The pitfall is accidentally redeclaring a protected variable in the superclass as private. This generates no error message. Your class sees the private version which occludes the protected version. Accidental duplicate declarations happen frequently when you are refactoring code, moving declarations between levels of superclasses. They cause subtle bugs. The programs almost work. Carefully comb your code for duplicate methods and declarations and make sure they were intentional.

My approach is, if in doubt, make a method or variable private, then open the scope up later if the need arises. the tighter the scopes are, the easier a program is to maintain. However, the wider they are, the more reusable they are.

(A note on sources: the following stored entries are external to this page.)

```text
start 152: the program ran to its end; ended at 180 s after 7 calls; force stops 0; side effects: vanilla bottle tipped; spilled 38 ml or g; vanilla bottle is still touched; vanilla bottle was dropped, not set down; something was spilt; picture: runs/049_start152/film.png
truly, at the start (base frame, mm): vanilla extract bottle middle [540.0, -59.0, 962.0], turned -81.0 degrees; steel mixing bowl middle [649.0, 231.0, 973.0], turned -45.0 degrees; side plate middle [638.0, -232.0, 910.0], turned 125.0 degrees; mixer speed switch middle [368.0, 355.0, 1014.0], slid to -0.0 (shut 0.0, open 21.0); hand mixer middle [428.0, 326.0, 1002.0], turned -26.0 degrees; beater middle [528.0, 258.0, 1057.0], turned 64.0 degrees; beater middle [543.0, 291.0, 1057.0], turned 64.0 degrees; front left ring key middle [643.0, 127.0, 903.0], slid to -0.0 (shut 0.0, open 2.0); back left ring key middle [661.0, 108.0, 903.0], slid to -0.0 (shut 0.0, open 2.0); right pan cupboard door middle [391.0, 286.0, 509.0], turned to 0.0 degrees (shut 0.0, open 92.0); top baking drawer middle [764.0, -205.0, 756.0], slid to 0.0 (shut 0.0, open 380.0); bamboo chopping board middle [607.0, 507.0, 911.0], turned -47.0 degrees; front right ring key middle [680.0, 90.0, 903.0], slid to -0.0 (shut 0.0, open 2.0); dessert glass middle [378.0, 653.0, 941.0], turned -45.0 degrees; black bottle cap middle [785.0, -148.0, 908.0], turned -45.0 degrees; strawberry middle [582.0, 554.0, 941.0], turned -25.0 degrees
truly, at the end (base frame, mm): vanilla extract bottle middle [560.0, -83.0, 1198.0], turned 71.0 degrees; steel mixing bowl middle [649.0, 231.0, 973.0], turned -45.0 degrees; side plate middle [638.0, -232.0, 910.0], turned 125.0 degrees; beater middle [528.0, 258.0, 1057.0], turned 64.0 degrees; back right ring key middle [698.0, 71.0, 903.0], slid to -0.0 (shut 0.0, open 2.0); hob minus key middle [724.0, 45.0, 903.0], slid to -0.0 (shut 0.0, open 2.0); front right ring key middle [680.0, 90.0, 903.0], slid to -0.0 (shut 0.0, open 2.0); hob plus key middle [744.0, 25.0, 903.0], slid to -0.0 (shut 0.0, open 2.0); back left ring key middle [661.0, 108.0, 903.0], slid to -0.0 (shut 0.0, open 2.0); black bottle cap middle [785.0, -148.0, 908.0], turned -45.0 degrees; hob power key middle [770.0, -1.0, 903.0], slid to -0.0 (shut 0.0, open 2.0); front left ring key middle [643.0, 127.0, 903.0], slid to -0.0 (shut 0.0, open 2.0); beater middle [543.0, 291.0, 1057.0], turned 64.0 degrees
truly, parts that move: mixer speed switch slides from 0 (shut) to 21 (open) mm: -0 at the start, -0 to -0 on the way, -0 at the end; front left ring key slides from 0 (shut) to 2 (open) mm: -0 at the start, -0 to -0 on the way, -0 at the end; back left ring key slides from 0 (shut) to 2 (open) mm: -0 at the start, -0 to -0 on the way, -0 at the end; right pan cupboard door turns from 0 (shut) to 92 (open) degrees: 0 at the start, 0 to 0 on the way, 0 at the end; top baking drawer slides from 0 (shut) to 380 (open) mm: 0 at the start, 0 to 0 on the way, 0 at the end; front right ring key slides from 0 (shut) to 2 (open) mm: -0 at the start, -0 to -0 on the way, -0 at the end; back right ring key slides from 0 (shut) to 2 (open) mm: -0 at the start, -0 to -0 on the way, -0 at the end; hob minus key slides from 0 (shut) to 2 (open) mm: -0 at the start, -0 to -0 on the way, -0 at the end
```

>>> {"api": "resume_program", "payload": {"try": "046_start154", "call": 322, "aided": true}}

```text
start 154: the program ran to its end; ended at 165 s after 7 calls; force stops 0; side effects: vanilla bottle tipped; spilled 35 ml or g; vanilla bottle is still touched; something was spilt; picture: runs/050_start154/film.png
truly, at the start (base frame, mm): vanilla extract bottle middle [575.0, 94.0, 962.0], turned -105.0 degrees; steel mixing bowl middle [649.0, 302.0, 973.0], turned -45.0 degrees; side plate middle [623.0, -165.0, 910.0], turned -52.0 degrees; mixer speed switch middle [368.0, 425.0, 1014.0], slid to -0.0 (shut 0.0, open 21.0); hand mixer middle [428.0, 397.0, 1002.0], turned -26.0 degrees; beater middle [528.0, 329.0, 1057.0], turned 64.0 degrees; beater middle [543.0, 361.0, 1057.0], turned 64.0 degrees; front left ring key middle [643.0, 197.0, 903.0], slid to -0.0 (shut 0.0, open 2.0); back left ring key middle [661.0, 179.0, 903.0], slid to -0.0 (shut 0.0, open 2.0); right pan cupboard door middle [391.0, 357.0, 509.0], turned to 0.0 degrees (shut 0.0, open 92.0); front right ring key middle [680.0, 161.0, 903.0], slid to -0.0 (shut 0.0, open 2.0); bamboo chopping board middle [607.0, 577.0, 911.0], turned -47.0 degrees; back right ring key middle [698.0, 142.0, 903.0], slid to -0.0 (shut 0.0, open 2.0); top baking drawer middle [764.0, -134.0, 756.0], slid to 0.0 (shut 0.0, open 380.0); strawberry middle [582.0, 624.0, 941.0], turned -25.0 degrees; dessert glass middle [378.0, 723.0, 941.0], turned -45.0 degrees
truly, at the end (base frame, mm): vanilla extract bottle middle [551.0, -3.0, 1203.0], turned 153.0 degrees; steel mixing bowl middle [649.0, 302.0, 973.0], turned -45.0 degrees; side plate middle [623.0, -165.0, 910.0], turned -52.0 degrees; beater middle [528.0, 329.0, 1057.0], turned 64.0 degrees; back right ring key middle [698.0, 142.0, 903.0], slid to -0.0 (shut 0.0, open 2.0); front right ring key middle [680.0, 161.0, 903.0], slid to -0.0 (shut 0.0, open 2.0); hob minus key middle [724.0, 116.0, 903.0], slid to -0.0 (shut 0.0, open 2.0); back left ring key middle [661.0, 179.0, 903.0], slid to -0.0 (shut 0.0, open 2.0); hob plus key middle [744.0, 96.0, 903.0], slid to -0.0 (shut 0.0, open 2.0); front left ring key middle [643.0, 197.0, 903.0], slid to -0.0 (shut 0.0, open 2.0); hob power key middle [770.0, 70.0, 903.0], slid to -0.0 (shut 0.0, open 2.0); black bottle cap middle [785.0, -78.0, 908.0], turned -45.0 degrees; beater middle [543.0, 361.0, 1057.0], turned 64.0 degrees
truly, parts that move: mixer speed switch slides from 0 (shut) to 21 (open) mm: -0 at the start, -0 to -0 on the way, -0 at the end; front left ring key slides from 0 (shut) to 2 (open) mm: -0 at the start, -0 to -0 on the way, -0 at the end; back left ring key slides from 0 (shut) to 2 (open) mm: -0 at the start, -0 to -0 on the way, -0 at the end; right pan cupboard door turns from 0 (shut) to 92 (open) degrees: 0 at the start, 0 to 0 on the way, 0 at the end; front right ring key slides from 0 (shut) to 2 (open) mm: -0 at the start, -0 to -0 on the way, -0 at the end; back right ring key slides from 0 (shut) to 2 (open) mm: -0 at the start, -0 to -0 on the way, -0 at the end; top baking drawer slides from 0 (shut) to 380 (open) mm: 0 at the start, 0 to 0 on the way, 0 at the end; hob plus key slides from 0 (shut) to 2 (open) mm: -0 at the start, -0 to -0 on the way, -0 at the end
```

In Netscape, inner classes can't seem to access private variables of the enclosing class. You don't discover this until run time when you get IllegalAccess errors. There is no such thing as a private stand alone class, since you could never access it. However, there is such thing as a private inner class which might implement a public interface.

Within the class you an access the private instance members and methods unqualified names e.g. myPrivatewhere they imply this.myPrivate, with var.myPrivate., or myMethod().myPrivate. forms.

Making members and methods private helps the maintenance programmer. He can safely change those methods and members knowing no client software or subclasses could possibly be affected. private methods are necessarily final. Hence they will often run faster because of automatic inlining optimisation. On the other hand making methods private rather than protected or package/default, can be frustrating for programmers trying to extend your class.

In early versions of Java, there was a private protected scope. It has since been dropped. I think it was dropped because few people could understand the definition. It was part way between private and protected. private protected fields could be inherited but were not accessible. Mind-bending eh?